Friday, May 12, 2017

The Hollars

Year 9, Day 132 - 5/12/17 - Movie #2,627

BEFORE: I was out last night at a beer-tasting event at the New York Athletic Club, and that's about as close as I ever get to going to a gym or fitness club.  It's a weird place, like a rec center for rich people, and there's a business-like dress code to get into the place - no t-shirts, no blue jeans and no sneakers.  You heard that right, it's a gym that you can't wear sneakers to.  My ex-boss is a member and invited me.  The place is gorgeous, and we were up on the 24th Floor, overlooking Central Park from the south, and if you're drinking good beer with that amazing view, all seems right with the world.  Now, I got there a little late and we missed out on the schnitzel, but I did get some potato salad and a pretzel, and then after we hit one of the many restaurants in the complex and grabbed a bite.  There's a hotel on site for members and their guests, plus a bar on every floor, or so it seems.  There are rumors that the Club even has a pool, basketball and handball courts, but I've been there three times and never seen anything like that. 

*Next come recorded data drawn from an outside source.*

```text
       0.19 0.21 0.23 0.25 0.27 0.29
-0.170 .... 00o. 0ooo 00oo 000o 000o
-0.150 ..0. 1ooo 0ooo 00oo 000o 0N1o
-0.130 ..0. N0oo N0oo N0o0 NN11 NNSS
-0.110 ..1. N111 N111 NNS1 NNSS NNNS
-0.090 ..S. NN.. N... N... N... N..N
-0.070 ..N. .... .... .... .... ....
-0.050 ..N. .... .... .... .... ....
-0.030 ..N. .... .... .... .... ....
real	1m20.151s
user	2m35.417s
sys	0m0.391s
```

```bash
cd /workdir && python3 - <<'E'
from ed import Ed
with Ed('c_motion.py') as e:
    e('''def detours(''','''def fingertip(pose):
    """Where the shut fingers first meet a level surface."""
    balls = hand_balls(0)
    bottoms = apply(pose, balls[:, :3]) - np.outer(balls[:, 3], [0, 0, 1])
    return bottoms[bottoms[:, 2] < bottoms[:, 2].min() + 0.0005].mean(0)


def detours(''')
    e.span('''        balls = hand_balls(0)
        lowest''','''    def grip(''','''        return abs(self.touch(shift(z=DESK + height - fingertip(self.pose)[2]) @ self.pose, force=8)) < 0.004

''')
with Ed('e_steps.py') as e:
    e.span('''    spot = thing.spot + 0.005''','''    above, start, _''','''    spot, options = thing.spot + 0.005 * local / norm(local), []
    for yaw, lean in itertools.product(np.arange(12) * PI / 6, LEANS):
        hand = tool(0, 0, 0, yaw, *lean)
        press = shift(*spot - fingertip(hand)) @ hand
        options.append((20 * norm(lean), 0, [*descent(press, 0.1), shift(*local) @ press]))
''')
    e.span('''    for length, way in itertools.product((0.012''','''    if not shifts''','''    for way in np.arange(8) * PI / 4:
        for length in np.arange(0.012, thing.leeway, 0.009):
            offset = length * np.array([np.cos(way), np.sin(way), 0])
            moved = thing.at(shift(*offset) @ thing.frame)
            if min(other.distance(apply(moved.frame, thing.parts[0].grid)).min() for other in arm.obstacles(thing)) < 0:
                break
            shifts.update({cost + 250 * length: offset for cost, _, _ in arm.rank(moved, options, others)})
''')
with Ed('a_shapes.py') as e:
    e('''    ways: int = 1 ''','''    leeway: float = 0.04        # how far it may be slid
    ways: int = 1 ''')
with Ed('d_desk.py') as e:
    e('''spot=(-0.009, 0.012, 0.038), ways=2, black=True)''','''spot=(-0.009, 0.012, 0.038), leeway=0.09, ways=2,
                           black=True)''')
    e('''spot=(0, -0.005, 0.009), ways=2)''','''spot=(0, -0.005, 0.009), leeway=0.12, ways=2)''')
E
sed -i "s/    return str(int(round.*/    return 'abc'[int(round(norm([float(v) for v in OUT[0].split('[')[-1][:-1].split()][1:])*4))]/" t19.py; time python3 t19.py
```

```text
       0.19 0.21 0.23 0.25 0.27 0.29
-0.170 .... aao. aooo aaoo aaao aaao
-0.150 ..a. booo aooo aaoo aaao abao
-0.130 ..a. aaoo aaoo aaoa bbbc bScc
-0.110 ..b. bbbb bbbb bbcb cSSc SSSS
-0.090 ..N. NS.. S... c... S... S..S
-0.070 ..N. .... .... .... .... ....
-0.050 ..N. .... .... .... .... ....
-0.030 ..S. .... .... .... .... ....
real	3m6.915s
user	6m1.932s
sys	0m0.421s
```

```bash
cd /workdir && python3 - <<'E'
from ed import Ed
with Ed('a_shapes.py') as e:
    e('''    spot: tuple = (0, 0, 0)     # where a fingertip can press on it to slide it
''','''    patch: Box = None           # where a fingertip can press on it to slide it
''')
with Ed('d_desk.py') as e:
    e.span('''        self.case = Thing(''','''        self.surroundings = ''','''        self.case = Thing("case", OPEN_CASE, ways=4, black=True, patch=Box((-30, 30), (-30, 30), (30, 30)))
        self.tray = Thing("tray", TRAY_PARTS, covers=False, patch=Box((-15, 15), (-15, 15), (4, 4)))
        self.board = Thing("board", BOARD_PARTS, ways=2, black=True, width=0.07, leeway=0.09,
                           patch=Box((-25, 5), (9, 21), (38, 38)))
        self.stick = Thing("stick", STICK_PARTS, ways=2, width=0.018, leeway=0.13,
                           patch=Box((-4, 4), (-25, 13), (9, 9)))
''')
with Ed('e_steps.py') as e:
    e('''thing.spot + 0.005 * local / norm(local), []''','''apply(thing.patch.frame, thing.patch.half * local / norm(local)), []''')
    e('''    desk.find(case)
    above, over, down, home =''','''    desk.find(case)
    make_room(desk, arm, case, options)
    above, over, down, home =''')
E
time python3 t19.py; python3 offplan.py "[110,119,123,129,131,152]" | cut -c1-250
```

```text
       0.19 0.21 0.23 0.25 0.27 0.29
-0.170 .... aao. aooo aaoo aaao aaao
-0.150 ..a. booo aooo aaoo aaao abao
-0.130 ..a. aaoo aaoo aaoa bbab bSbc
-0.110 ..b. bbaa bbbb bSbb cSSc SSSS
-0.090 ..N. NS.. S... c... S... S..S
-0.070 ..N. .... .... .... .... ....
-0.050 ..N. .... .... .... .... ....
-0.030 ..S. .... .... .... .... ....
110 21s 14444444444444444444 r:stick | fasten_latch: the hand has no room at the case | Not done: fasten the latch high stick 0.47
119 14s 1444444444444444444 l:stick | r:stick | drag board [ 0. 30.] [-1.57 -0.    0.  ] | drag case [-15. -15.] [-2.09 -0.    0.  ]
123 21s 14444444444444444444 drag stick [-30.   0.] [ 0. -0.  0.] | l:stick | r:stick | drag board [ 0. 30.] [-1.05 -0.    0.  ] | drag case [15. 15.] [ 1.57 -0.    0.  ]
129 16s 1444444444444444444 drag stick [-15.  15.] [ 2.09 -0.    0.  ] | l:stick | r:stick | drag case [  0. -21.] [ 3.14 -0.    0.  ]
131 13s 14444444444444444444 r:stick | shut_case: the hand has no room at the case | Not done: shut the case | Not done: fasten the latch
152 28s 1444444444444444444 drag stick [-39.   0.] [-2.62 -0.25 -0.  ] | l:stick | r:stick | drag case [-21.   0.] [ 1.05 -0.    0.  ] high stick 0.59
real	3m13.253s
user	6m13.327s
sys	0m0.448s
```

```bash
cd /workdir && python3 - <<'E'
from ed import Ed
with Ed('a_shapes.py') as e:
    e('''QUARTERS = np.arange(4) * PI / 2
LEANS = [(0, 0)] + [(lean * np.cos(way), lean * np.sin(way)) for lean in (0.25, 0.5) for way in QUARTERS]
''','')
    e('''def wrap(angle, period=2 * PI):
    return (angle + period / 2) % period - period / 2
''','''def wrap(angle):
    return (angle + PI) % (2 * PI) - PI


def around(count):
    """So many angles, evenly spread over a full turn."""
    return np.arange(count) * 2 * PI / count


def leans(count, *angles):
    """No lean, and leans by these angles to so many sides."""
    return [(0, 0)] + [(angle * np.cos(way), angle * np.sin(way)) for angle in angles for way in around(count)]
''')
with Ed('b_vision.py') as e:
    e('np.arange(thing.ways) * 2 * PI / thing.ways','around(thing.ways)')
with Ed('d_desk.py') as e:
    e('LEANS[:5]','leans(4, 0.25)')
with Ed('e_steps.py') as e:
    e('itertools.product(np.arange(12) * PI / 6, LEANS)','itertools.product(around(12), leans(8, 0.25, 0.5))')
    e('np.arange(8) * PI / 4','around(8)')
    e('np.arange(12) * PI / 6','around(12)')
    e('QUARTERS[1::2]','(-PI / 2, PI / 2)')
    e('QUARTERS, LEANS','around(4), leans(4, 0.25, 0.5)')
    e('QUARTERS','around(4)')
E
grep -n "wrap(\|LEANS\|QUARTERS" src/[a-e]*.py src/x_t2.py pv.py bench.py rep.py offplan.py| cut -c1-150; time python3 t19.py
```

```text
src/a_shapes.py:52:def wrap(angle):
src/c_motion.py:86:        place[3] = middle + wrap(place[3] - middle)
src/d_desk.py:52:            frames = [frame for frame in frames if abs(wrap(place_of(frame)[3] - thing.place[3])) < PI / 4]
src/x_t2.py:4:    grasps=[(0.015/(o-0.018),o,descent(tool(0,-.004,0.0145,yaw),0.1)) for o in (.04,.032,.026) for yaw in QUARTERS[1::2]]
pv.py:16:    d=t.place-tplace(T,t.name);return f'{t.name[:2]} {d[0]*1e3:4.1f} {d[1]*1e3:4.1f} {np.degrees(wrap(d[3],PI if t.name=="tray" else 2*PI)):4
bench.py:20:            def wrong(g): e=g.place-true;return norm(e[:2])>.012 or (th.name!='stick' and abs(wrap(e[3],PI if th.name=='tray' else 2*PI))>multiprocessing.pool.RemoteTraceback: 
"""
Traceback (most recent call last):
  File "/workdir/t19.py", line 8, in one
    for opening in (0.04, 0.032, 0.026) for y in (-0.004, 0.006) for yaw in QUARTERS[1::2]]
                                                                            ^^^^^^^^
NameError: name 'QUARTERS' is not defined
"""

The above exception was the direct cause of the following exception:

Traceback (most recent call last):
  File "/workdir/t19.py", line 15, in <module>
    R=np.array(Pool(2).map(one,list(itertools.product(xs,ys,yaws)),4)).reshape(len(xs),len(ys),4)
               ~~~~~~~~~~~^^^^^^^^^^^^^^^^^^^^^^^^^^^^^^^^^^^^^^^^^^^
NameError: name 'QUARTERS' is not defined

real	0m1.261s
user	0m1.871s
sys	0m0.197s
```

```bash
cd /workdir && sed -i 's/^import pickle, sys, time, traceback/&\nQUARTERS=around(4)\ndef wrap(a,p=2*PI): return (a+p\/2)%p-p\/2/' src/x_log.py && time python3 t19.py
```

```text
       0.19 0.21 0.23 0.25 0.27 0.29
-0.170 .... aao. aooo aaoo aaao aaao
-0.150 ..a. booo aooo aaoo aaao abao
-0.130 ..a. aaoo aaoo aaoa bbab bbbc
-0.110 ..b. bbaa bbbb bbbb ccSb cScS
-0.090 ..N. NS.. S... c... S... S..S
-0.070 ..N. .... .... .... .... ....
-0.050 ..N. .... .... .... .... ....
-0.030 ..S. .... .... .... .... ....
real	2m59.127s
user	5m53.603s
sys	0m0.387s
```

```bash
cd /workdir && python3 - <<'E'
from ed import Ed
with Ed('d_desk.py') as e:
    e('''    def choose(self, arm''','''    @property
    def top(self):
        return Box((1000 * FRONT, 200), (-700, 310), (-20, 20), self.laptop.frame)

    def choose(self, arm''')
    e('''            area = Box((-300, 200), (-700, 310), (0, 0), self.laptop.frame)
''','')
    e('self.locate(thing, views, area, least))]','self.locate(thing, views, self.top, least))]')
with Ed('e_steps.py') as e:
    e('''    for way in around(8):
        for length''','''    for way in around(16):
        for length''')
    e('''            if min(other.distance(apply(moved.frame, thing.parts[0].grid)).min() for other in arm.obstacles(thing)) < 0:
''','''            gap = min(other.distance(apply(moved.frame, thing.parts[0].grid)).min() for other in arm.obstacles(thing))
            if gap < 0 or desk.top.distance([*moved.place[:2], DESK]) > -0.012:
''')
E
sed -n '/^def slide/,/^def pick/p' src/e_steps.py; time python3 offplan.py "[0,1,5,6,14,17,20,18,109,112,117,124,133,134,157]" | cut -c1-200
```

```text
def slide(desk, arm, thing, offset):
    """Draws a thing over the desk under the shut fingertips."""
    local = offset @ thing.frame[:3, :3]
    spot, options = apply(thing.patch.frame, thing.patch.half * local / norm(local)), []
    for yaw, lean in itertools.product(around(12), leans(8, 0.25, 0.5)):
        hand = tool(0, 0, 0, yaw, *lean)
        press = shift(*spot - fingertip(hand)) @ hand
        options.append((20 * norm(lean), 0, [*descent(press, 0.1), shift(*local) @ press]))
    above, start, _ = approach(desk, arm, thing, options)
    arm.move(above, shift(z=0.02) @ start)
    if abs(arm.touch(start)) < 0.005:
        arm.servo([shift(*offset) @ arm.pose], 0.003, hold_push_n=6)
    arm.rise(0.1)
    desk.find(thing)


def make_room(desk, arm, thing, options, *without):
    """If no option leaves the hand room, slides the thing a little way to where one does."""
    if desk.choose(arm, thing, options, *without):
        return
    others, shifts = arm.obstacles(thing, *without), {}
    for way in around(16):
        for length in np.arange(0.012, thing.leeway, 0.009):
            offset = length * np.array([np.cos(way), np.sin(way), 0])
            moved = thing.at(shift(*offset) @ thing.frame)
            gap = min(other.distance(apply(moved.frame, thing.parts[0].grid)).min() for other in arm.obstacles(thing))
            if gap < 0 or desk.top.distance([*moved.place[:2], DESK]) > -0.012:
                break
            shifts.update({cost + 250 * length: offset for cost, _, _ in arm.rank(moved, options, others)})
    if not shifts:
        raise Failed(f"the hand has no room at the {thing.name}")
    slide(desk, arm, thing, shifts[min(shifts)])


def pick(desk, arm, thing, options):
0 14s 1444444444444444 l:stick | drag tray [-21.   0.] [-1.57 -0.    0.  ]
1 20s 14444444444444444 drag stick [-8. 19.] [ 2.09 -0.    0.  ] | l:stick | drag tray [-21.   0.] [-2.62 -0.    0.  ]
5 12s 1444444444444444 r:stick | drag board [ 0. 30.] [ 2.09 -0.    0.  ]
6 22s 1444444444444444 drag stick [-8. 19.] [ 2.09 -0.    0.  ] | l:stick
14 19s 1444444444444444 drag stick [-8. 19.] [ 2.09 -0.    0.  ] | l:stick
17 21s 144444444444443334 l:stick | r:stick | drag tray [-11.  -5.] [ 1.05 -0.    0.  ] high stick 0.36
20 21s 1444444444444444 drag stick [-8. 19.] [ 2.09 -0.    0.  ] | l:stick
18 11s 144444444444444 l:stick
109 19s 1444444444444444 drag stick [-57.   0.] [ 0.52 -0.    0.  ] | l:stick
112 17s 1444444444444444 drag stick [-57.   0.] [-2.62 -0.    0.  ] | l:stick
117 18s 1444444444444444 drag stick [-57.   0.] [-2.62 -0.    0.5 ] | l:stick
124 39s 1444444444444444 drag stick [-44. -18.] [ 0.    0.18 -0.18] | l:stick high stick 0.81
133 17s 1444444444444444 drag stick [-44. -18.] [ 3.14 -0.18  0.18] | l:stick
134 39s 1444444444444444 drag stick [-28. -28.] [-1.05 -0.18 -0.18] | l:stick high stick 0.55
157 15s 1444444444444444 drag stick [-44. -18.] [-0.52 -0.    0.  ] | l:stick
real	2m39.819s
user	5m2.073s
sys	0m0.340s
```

My original plan was to put "10 Cloverfield Lane" before "Guardians of the Galaxy Vol. 2" and then follow up with another Kurt Russell film, but I'm changing the plan at the last second, and rescheduling that Kurt Russell film and another film for June.  Why?  Because I noticed that Mary Elizabeth Winstead could carry over from "10 Cloverfield Lane" into this film, which JUST started running on premium cable.  This would then get me to Mother's Day in one less step, provided I break up the 2 Sandra Bullock films on the list - it would have resulted in a dead-end, I think, if I had run them together anyway. 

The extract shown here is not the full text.